The 2020 United States Presidential Election is less than two weeks away, and now that the voter registration deadline has passed, all that’s left to do is vote. It sounds like a simple task, yet 100 million eligible voters did not cast their ballot in the 2016 election. Voter suppression still exists today (this is a shameless plug for a previous article will catch you up to speed). However, sheer laziness is also a root cause.

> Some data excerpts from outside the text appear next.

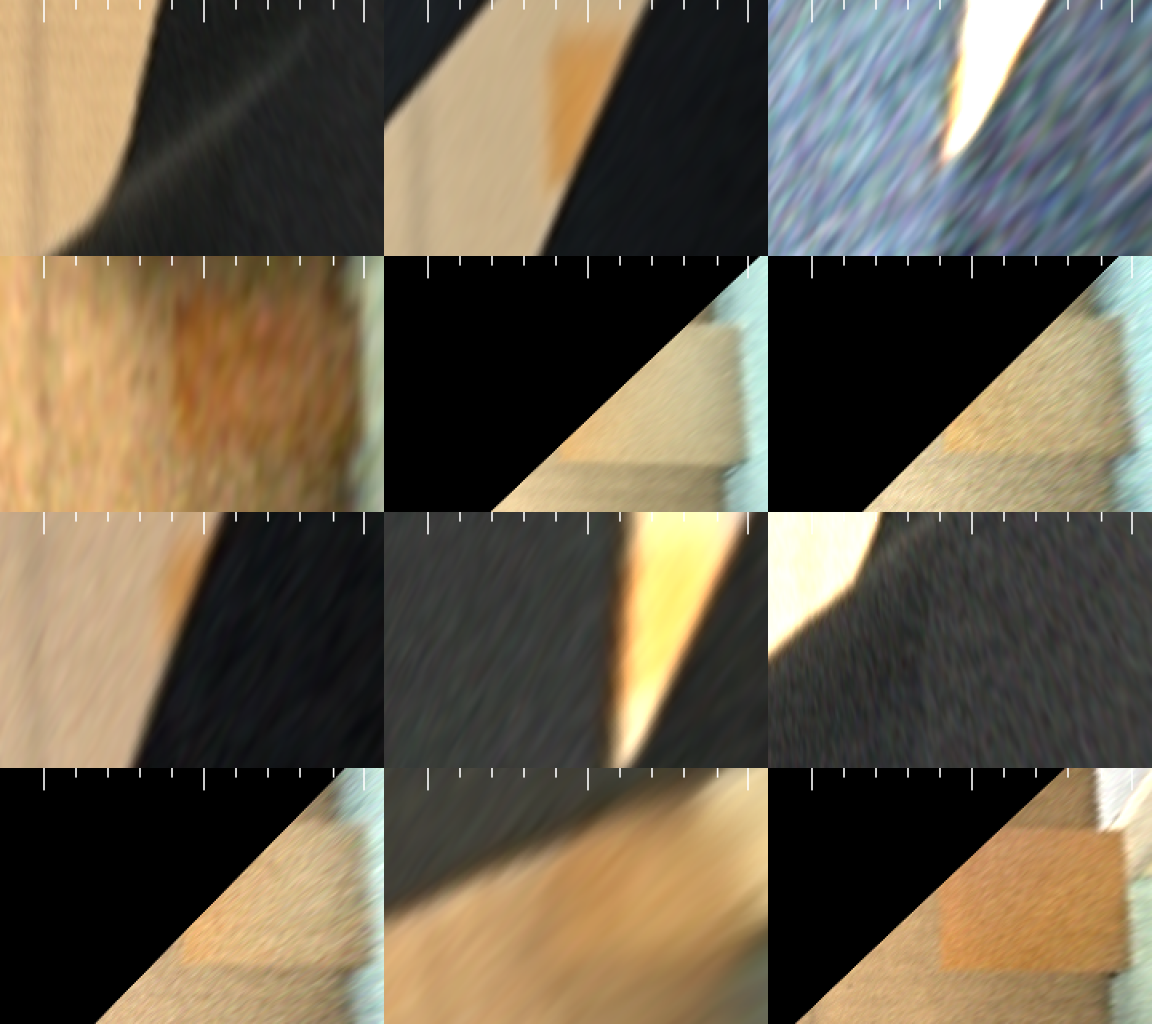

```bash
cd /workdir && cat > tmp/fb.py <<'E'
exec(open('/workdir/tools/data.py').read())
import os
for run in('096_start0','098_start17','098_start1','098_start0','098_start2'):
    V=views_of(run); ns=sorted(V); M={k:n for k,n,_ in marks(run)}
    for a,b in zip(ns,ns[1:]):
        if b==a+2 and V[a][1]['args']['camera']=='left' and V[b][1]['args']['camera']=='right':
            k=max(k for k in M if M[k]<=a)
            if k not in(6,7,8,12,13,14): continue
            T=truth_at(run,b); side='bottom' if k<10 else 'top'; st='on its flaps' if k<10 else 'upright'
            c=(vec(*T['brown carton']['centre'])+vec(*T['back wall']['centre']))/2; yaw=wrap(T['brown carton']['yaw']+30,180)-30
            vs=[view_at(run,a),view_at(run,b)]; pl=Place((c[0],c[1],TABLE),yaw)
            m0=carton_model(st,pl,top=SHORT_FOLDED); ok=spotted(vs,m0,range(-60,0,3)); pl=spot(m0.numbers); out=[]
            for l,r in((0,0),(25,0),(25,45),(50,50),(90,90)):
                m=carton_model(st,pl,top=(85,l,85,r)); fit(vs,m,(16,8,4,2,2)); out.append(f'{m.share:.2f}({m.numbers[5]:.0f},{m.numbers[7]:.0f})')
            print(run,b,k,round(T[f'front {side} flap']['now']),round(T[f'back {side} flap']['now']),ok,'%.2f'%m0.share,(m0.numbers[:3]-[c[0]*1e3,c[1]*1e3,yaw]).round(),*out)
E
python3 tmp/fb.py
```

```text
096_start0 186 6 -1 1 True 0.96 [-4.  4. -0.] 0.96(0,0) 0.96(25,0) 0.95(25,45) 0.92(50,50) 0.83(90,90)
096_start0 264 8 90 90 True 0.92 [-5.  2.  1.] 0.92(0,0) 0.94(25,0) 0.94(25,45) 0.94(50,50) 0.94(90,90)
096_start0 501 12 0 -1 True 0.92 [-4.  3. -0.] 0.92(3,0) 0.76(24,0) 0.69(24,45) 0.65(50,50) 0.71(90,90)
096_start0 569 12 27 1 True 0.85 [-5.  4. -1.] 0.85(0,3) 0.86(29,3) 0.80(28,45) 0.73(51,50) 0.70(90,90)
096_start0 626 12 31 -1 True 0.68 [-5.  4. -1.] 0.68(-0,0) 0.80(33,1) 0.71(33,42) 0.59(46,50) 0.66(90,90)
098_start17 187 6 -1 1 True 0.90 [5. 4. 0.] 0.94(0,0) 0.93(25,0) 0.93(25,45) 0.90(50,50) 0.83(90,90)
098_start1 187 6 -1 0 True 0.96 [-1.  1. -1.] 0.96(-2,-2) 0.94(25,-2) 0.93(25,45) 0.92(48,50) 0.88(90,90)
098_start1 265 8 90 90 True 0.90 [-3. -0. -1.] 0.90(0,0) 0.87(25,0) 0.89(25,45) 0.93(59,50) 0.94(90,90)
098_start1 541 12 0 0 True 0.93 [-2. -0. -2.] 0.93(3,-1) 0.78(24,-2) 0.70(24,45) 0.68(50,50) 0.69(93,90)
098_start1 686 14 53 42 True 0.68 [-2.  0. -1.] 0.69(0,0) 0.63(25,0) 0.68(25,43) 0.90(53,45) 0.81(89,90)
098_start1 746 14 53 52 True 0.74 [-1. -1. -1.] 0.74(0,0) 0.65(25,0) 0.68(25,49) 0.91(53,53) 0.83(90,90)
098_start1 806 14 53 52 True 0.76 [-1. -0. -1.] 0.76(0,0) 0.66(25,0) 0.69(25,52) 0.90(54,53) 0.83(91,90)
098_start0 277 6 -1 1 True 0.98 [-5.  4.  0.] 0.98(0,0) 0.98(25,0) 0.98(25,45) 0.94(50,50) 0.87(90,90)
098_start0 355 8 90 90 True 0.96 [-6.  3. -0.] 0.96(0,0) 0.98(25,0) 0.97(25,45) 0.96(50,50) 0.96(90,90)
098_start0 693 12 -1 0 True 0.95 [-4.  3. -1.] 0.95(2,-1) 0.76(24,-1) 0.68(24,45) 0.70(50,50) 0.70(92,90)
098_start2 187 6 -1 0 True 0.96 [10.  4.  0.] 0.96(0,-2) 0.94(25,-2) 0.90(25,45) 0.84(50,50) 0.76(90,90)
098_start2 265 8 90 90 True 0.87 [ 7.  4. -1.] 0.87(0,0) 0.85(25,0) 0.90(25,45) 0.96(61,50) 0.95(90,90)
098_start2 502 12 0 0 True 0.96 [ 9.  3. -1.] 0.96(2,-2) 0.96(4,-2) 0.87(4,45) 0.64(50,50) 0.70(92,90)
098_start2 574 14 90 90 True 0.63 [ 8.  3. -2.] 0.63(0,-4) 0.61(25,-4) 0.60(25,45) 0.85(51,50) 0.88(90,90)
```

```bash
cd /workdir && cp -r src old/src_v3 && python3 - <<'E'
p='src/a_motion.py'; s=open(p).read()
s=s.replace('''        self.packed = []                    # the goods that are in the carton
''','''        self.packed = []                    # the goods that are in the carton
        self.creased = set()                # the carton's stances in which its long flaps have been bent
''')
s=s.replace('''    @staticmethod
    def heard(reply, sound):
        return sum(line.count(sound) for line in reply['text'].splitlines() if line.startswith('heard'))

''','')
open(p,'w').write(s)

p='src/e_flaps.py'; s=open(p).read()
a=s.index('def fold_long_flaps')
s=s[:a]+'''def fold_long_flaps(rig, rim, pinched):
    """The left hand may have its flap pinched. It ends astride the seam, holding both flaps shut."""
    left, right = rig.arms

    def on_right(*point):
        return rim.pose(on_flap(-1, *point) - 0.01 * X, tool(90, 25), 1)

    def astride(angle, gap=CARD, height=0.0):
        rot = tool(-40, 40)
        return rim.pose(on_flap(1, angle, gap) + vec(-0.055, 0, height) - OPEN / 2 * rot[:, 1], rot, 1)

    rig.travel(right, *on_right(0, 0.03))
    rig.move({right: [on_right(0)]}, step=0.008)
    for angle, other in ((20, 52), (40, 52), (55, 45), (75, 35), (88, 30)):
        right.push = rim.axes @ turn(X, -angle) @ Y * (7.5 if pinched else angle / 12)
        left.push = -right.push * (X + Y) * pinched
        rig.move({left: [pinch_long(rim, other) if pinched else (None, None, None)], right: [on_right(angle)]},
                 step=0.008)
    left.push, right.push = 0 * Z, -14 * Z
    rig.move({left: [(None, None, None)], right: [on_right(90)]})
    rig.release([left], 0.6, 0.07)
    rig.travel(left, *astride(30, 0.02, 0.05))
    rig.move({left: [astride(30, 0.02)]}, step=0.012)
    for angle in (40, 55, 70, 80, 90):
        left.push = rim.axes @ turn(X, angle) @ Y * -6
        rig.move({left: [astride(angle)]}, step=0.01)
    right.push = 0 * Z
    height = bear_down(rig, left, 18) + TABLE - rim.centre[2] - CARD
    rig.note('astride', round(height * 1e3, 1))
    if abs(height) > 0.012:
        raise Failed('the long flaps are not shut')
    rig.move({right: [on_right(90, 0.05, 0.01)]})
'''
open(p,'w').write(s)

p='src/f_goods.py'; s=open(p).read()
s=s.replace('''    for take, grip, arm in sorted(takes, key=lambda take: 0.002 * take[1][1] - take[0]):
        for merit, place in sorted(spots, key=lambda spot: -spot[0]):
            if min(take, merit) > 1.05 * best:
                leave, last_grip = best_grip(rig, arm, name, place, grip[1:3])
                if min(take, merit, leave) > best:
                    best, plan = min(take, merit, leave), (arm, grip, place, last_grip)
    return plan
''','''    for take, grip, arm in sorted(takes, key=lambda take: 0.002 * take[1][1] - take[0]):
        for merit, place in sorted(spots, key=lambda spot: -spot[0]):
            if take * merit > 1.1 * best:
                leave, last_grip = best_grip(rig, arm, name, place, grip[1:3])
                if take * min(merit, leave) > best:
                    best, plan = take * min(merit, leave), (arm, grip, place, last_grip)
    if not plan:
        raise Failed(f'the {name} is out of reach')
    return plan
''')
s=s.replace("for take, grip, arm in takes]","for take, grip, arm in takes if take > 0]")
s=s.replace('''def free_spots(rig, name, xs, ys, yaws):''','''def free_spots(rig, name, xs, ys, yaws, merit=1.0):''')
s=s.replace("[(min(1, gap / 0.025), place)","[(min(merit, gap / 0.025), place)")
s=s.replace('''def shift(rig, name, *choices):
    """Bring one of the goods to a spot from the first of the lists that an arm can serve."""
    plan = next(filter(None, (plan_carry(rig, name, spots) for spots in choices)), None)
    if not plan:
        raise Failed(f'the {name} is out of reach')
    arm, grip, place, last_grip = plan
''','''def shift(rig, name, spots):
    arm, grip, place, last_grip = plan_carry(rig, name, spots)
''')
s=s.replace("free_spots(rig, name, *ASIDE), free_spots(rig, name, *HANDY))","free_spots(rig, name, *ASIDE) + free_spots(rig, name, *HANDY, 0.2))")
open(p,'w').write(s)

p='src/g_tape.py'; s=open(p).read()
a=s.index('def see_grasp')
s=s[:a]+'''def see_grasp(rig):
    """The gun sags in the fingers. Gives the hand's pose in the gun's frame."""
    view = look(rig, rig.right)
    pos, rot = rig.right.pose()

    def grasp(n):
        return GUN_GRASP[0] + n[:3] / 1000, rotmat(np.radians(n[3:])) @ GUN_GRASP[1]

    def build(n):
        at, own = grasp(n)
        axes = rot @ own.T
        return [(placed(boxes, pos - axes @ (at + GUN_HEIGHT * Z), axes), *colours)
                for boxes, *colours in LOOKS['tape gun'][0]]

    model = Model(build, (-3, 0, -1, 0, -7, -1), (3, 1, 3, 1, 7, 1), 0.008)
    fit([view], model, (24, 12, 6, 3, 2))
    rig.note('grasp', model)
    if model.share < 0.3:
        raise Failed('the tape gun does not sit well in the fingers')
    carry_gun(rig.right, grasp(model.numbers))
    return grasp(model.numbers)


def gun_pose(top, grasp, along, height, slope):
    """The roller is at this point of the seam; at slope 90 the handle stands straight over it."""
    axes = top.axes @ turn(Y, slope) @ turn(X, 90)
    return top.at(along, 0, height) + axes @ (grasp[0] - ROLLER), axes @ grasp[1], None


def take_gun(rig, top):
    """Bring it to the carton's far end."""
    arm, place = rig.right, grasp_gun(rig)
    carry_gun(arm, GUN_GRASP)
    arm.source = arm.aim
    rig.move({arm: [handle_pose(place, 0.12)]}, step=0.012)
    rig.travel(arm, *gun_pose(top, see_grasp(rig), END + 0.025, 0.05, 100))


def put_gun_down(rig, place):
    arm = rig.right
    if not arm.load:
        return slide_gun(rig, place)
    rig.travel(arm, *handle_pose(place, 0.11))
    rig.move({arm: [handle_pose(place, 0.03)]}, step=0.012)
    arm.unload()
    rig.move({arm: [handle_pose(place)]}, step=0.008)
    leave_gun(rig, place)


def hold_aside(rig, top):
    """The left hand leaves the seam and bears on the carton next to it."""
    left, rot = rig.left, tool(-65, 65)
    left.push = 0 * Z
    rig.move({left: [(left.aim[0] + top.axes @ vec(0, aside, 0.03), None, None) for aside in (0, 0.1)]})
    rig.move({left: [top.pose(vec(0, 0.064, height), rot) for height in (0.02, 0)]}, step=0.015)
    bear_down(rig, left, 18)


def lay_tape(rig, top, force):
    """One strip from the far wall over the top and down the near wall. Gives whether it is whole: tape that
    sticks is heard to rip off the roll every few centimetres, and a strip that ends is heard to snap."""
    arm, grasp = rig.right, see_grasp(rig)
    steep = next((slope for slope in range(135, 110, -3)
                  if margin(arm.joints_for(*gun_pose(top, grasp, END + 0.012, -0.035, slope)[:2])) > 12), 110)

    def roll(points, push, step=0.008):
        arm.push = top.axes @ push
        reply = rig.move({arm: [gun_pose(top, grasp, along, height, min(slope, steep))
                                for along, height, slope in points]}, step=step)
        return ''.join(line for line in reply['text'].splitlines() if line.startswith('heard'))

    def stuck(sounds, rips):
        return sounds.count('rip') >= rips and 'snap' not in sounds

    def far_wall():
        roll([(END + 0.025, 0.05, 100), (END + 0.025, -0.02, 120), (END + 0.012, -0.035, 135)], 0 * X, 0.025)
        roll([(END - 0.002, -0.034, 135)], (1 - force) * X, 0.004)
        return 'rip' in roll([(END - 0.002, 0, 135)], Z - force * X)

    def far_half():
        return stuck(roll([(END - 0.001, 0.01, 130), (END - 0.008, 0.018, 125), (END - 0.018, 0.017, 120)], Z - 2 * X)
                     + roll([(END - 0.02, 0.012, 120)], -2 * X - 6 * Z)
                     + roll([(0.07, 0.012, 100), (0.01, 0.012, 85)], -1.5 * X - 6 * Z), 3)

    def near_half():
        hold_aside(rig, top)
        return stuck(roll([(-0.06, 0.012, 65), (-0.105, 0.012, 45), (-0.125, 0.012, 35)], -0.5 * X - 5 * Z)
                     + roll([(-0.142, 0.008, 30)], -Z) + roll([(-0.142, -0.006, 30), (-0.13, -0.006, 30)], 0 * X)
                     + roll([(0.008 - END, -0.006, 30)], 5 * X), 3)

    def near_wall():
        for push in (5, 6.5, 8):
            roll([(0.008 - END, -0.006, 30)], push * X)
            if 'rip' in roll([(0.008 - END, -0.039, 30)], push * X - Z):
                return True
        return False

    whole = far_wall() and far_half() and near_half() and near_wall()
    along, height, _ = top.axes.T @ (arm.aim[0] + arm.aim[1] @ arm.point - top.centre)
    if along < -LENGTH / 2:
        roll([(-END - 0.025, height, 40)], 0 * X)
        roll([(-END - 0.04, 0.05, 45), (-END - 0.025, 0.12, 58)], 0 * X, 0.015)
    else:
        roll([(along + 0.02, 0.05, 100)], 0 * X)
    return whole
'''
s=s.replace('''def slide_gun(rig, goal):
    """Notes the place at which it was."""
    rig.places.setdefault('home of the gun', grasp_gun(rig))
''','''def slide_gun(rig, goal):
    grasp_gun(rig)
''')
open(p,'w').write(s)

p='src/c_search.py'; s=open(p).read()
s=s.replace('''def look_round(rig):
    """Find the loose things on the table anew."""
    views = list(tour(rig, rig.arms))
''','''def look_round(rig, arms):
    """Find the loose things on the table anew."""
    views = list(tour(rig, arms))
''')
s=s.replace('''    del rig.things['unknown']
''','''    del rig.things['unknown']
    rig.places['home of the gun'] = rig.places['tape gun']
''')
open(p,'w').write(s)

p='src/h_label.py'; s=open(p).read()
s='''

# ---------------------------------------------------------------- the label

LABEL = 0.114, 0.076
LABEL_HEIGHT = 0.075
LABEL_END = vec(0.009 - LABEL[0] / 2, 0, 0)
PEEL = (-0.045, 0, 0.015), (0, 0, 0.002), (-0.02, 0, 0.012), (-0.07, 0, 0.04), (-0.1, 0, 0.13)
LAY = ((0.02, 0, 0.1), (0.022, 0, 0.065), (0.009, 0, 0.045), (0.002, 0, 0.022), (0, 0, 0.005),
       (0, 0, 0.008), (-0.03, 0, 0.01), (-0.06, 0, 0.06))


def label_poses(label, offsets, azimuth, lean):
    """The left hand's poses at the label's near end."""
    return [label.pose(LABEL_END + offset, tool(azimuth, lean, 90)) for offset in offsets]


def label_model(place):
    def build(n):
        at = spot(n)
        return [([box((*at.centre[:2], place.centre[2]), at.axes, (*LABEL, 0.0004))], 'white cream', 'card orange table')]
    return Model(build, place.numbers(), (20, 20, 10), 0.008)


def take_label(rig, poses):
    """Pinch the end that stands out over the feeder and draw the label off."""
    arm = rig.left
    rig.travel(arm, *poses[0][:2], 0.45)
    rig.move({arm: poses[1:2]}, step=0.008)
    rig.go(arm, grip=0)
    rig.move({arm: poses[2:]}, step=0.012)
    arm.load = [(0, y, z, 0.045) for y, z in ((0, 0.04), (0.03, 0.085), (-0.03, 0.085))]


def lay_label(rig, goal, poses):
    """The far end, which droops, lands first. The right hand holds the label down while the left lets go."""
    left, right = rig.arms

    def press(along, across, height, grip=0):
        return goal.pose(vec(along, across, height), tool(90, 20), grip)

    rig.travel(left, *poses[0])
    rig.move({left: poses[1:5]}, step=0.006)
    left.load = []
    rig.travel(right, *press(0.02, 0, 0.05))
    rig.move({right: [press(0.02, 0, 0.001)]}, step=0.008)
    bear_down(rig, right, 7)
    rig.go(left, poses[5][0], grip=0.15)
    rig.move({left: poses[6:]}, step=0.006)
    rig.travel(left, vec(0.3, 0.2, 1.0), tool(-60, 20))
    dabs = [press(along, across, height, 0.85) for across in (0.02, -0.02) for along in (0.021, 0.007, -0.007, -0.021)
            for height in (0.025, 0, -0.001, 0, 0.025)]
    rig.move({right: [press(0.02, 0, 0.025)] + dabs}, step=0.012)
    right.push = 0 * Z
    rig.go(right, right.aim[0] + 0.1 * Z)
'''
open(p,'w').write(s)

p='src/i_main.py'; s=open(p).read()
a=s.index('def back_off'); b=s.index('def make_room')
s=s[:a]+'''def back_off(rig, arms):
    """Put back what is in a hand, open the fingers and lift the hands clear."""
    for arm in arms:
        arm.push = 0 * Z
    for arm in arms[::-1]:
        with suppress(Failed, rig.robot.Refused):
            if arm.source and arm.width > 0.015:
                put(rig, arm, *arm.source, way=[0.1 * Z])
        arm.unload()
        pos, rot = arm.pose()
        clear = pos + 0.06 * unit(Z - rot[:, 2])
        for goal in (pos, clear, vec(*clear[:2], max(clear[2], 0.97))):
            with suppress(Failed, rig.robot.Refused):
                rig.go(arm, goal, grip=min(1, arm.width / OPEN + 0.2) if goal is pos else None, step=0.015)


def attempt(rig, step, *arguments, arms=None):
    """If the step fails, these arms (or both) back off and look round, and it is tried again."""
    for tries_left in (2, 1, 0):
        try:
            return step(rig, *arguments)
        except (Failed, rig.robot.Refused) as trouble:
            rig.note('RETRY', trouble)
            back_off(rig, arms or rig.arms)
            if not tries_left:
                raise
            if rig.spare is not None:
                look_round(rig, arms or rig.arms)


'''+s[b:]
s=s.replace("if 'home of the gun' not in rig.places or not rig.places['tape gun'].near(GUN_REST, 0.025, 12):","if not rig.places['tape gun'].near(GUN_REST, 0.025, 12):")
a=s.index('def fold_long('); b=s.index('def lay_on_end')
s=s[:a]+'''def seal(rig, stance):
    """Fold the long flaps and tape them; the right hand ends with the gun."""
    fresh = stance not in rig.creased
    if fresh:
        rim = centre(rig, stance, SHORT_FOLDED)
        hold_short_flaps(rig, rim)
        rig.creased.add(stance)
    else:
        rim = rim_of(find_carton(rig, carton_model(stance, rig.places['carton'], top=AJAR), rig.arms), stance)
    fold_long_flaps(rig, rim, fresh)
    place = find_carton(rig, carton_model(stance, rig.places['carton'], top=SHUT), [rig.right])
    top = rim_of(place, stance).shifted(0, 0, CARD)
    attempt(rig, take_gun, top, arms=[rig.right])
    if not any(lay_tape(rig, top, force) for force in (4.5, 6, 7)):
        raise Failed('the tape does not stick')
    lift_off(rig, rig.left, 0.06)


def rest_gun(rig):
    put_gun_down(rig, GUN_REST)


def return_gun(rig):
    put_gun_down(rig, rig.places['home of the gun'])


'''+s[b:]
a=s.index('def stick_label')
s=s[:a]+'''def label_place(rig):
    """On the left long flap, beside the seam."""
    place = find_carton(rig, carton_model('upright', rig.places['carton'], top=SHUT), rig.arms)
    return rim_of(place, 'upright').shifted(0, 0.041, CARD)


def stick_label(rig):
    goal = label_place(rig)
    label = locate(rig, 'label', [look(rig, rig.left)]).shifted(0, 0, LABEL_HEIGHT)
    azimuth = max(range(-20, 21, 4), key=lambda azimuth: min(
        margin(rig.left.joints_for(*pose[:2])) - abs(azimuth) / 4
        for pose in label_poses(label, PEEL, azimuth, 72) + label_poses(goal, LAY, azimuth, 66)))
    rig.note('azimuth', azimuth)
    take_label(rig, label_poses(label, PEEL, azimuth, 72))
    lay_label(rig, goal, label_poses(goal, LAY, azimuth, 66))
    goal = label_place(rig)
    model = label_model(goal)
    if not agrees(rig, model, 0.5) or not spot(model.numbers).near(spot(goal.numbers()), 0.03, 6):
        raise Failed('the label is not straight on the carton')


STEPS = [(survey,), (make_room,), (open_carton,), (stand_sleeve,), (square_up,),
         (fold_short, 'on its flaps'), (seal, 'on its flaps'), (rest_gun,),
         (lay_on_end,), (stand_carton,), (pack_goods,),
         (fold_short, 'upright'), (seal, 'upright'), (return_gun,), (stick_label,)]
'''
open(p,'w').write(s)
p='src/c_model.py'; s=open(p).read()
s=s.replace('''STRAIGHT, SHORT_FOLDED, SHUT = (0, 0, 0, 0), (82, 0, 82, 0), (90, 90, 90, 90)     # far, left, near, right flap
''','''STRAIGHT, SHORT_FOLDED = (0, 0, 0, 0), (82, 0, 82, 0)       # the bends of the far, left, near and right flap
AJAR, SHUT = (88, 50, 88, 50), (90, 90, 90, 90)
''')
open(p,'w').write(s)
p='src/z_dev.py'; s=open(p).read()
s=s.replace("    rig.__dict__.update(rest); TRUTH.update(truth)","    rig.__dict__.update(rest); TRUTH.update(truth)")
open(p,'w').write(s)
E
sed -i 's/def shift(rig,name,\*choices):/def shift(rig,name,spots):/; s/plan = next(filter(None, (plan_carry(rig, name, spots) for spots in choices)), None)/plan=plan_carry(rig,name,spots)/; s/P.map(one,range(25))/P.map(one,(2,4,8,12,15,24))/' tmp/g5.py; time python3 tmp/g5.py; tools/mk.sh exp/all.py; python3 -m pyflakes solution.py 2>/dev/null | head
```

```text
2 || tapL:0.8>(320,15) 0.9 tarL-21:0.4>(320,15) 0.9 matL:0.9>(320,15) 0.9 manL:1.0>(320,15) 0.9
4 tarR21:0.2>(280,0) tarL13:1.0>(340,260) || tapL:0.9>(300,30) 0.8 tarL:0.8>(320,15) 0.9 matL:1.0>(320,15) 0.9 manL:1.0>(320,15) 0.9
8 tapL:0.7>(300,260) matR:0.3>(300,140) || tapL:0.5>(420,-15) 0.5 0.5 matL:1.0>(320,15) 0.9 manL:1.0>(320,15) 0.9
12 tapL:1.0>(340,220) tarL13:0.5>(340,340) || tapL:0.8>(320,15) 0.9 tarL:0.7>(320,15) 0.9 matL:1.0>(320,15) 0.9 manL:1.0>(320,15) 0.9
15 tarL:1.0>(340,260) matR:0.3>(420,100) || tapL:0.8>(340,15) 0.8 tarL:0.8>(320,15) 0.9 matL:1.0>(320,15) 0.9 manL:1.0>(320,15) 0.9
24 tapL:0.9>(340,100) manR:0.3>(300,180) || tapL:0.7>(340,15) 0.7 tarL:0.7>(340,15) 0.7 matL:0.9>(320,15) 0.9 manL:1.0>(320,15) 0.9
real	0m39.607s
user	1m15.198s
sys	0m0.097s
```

This year, Drexel University has announced that they would be closing at 2 p.m. on Election Day to allow time for students and faculty to vote. As the final countdown begins, it has become vital that we encourage everyone around us to vote. We live in a country where we can have a say in our political leaders, and it is up to us to use our vote wisely when making this decision. I have always felt passionate about voting and participating in civic duty, and with this being my first time eligible to vote in the general election, this is a monumental moment for me. With the current political climate, the fight for basic human rights and the ongoing effects of the COVID-19 pandemic, this election will be one we remember forever.
I never expected my first time voting would be by mail. However, this doesn’t discredit the value of my vote and should definitely not be a reason to prevent voters from participating. Many counties have ballot collection sites for voters to drop off their sealed envelopes which makes the process so much easier. They still give you the “I Voted” sticker, too! There are also polling locations open across counties on Election Day if you choose to vote in person as well.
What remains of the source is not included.